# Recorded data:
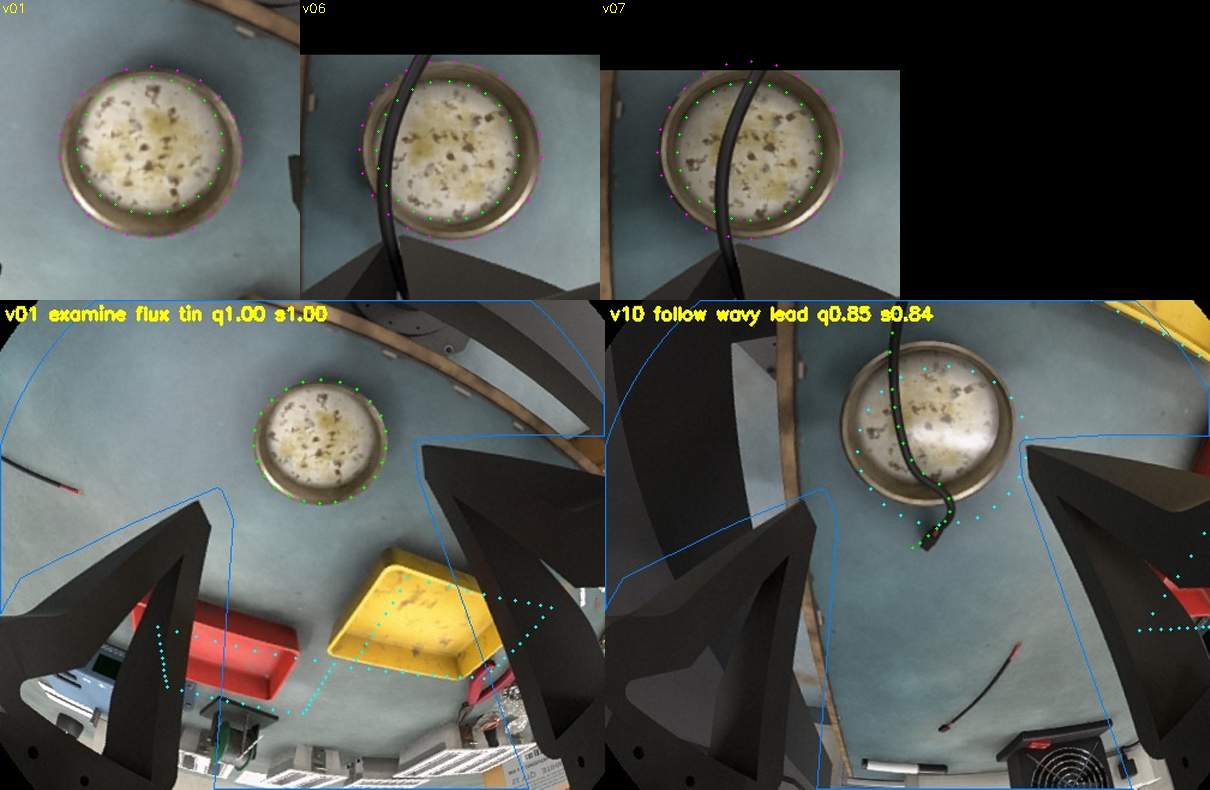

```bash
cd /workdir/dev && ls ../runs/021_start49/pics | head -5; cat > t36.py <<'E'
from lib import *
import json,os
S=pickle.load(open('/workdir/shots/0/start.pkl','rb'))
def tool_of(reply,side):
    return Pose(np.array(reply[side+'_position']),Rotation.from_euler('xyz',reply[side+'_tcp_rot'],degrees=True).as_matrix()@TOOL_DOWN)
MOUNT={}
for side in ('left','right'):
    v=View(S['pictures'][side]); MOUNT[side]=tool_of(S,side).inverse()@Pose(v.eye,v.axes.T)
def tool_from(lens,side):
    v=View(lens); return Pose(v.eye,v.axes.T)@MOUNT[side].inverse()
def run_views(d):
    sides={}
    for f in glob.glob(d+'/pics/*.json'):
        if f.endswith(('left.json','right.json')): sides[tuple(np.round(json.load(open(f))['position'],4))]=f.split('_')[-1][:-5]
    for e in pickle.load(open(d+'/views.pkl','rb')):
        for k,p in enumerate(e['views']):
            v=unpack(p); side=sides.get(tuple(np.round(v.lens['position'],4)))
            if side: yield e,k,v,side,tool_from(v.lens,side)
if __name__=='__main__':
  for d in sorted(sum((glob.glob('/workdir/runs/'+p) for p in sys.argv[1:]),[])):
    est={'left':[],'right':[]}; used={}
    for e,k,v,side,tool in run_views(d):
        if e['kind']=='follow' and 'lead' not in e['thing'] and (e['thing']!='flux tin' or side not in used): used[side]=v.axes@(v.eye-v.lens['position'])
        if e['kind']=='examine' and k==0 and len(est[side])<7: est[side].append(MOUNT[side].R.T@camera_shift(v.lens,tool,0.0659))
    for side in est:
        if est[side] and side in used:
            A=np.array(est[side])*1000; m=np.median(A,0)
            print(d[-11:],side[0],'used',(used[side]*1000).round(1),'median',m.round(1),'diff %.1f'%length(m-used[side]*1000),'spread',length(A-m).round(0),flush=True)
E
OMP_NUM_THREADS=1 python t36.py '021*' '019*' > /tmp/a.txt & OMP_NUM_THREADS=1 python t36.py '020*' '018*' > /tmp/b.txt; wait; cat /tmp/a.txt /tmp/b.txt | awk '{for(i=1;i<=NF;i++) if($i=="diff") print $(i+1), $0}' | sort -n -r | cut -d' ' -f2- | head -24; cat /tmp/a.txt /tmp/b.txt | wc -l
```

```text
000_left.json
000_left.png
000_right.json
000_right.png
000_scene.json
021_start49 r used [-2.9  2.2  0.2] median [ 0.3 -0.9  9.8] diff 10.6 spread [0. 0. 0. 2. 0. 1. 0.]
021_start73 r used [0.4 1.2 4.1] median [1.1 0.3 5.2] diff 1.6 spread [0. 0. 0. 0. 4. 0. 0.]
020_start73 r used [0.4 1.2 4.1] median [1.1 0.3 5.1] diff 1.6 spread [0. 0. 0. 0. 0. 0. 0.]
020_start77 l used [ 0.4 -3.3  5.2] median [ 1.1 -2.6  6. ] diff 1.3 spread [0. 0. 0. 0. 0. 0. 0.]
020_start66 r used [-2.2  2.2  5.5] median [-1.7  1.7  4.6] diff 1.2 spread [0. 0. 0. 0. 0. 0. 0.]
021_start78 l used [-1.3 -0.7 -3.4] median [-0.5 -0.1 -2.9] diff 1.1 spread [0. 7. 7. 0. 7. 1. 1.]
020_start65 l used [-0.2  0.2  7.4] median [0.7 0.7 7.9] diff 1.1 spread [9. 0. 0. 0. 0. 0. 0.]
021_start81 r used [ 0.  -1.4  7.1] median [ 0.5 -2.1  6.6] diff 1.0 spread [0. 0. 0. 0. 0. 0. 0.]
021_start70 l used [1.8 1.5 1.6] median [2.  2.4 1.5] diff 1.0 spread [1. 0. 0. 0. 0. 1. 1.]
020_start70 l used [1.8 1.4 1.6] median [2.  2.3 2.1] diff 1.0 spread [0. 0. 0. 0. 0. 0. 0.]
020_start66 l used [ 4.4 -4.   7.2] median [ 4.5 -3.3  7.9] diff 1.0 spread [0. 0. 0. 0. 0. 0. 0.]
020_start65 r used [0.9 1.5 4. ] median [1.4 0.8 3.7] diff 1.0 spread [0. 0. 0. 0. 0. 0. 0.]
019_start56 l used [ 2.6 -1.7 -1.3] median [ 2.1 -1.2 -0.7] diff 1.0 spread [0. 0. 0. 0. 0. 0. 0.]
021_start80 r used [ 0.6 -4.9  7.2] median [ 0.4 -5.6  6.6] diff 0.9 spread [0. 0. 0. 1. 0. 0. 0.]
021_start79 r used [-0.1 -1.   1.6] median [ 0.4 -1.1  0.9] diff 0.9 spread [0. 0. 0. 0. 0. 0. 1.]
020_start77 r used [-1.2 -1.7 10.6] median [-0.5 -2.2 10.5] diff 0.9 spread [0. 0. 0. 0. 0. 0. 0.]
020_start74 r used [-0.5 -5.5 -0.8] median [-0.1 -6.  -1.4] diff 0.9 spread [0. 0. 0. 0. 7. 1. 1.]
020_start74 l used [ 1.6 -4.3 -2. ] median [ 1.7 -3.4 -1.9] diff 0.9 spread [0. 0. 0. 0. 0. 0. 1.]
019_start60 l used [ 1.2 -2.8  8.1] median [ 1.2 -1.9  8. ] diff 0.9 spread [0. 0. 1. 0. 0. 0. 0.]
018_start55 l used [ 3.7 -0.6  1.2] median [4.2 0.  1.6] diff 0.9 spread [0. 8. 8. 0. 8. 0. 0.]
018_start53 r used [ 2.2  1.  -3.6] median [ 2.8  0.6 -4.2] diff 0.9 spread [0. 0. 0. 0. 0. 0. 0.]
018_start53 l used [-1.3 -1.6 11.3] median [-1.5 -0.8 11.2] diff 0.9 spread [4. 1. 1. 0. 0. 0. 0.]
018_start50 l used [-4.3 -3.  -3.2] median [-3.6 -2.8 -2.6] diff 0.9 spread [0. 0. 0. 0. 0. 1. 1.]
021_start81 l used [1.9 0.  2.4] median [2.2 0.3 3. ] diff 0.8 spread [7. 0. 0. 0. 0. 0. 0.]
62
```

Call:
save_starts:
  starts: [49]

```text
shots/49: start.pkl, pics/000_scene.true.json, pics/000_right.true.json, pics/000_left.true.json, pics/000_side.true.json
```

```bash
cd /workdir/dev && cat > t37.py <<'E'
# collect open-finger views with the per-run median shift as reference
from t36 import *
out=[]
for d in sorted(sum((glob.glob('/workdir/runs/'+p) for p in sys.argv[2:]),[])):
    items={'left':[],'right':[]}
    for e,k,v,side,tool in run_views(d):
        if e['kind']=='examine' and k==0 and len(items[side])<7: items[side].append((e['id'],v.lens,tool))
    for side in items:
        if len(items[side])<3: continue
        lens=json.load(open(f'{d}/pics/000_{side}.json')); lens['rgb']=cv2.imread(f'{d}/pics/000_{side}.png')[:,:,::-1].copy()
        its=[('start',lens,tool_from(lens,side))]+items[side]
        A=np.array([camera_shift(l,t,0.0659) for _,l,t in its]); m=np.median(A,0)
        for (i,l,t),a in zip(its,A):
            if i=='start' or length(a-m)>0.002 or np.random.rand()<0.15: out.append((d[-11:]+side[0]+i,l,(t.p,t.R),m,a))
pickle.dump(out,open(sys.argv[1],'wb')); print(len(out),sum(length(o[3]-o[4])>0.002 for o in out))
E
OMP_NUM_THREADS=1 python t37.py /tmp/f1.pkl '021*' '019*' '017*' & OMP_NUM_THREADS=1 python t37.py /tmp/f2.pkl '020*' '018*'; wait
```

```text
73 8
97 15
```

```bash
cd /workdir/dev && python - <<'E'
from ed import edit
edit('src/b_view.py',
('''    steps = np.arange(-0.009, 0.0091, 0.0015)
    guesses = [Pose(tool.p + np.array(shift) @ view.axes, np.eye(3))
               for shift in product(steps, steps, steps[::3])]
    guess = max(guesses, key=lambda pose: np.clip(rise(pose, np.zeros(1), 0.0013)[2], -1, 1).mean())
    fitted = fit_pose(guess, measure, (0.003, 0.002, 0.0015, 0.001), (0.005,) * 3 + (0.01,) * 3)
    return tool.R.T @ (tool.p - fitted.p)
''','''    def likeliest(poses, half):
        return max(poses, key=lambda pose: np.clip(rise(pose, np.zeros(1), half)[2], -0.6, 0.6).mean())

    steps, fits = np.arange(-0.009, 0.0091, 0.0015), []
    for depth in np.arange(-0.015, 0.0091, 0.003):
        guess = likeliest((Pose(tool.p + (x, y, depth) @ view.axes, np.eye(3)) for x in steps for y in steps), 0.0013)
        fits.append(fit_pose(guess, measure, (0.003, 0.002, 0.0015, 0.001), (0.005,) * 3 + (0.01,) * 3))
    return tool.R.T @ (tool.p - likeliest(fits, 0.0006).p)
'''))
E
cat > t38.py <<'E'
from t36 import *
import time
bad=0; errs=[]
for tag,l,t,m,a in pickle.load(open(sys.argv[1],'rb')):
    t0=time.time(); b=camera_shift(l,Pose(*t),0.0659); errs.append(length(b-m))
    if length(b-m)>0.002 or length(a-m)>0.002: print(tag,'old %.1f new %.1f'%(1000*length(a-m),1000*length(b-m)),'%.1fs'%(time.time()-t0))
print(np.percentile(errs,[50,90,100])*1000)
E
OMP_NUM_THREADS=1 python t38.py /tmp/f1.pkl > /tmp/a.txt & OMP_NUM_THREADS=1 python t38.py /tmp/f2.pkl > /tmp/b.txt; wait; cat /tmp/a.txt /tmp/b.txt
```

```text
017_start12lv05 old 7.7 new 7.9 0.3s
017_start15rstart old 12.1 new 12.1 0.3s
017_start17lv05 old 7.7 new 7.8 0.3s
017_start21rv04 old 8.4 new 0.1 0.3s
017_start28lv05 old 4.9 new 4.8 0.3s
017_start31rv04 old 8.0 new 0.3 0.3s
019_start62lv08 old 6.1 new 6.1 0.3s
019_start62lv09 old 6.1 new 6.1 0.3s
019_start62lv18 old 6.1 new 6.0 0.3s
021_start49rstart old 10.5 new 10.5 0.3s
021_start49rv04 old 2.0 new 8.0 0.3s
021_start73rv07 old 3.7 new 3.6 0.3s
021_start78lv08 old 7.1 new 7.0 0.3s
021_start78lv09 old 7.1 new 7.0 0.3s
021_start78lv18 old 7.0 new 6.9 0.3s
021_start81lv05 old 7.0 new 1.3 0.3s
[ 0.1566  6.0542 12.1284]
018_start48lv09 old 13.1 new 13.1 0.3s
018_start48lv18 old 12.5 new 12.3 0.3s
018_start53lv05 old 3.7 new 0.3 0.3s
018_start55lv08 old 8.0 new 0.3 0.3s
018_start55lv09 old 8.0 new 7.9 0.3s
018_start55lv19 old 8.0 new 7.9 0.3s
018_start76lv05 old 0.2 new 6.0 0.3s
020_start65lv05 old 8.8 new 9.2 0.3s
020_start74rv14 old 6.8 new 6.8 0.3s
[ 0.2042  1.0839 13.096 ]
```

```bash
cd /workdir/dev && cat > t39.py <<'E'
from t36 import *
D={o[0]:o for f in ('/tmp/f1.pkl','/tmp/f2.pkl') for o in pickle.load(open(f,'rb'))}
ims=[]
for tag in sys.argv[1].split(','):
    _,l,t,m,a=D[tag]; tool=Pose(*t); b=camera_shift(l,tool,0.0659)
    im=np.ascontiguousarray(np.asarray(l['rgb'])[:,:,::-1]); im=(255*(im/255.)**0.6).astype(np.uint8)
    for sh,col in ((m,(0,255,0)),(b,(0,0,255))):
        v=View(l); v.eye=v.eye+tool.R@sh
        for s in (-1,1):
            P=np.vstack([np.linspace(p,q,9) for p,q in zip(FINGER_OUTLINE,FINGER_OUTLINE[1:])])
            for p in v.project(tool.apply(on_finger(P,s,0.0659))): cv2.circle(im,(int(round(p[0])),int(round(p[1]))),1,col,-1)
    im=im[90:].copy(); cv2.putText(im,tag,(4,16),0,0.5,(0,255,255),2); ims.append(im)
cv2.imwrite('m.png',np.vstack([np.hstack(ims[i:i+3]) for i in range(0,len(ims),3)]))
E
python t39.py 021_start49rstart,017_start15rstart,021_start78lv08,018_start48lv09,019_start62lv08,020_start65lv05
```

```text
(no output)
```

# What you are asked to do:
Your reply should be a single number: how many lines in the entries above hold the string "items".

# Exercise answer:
5